Talk to many in the industry about the Newspaper/Yahoo Consortium, and you hear:
- We need more distribution, and Yahoo's got the eyeballs.
- We've proven we can't do it all ourselves.
- Why Yahoo? Because they're the ones who want to dance with us.
All true.
The 22 companies that have signed up to be part of the consortium have recognized an historic reality: the worlds of content creation and distribution have inevitably changed.
But the lingering question as the consortium tries to find its legs has been: Is the industry putting too many eggs in one basket. Immediately following question: How strong's the basket?
We got one sense of the basket's strength yesterday as word dribbled out that the company may cut 500-700 jobs out of its workforce of 14,000. That's not surprising, given its inability to compete with Google in search or paid search, and the much-laughed-about peanut butter culture that still sticks to the place more than a year after the Garlinghouse memo.
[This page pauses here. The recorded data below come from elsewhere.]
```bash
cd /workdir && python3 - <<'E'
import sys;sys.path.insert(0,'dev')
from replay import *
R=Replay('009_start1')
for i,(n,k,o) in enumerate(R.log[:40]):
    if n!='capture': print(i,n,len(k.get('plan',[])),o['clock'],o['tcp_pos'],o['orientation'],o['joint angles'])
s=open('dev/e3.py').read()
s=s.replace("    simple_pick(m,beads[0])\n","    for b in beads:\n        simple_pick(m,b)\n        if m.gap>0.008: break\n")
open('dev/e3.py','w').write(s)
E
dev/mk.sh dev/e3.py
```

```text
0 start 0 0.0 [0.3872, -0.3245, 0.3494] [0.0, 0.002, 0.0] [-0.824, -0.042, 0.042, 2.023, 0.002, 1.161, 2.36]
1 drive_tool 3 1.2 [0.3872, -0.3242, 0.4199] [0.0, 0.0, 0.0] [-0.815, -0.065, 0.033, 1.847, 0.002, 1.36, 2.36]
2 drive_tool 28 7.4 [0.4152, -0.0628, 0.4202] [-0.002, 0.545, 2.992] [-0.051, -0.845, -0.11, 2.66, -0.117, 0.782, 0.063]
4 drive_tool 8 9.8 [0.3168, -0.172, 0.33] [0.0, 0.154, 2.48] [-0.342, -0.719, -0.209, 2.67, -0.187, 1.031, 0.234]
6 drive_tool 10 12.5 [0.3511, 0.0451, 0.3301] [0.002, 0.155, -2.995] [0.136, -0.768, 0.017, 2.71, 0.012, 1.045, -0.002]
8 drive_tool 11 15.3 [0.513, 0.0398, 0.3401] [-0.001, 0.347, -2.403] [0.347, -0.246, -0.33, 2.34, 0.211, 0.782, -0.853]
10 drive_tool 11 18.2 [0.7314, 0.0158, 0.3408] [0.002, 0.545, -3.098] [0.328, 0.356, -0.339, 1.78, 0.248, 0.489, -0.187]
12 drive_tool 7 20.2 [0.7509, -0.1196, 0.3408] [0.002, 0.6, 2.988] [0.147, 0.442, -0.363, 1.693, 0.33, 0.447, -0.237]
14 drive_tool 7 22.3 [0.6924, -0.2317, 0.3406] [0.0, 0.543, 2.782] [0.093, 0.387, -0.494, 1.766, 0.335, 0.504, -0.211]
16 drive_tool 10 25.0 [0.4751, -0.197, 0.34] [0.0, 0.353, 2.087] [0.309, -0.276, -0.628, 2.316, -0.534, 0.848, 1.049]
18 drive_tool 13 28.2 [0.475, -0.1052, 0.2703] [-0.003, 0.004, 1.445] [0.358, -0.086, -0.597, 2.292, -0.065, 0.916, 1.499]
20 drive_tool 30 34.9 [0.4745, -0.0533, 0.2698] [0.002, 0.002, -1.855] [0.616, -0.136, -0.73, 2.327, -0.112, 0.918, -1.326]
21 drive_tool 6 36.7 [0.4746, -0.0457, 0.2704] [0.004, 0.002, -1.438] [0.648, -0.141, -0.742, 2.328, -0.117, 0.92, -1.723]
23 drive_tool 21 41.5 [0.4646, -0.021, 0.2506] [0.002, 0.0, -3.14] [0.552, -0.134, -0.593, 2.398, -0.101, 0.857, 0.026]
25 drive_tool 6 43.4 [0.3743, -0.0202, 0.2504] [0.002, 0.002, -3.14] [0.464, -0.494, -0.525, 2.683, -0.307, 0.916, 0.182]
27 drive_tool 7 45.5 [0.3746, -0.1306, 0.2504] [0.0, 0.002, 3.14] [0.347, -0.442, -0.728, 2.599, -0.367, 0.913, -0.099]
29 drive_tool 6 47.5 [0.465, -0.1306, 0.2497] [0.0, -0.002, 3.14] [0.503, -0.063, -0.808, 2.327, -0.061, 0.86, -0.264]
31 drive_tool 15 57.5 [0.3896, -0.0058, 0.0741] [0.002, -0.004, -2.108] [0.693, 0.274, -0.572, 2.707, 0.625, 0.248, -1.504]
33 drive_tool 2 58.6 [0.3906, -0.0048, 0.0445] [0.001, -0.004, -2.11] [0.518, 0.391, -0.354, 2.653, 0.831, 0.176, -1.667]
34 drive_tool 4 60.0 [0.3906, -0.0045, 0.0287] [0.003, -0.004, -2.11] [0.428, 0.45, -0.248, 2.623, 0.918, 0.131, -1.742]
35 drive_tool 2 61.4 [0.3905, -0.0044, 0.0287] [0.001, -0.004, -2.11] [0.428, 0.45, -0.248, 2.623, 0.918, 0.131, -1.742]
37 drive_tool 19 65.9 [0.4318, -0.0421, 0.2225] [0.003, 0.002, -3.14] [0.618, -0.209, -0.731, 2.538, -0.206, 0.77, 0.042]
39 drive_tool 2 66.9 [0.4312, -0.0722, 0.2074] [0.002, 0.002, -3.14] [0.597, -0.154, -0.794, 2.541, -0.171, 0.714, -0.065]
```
Yes, Yahoo says it is finally jettisoning more things that just don't work or duplicate each other, or things they just can't recall why they started, and that's long overdue. We'd believe that Yahoo's commitment to the consortium and newspaper partners is strong, given Jerry Yang's determined focus to please "regular users, Internet publishers, advertisers and developers" -- if we consider newspaper publishers "Internet" publishers and if we don't take that list of four groups as encompassing too much given Yahoo's resources.
But as newspaper publishers look more to deepen the consortium, going beyond the phase one of HotJobs to the phases of integrated advertising, they might pause to consider what some analysts are saying. Take this comment, for instance, from a Mercury News story:
Noting that Yahoo's share of Internet searches fell from 22 percent to 17 percent in the past 12 months, Jeffrey Lindsay, an analyst with Sanford C. Bernstein, said in a recent research note that Yahoo should outsource paid search, automate display advertising and get rid of one in four employees.
Now that's just one analyst, but the point shouldn't be lost. Yahoo may well be forced into cutting far more employees. And it may get out of some basic businesses -- including paid search -- businesses that newspaper consortium are looking to big brother Yahoo to help them with. If Yahoo's Plan A, what's Plan B?





Ken - great post. I, too, think Yahoo will remain committed to the newspapers, but it will definitely be interesting to see how this all plays out. Today, Yahoo doesn't break out the contribution that its newspaper consortium delivers to the company. In my opinion, unless there's some clear measurement and recognition of this value at the executive level, it's absolutely possible that the newspapers start to see a declining focus from Yahoo.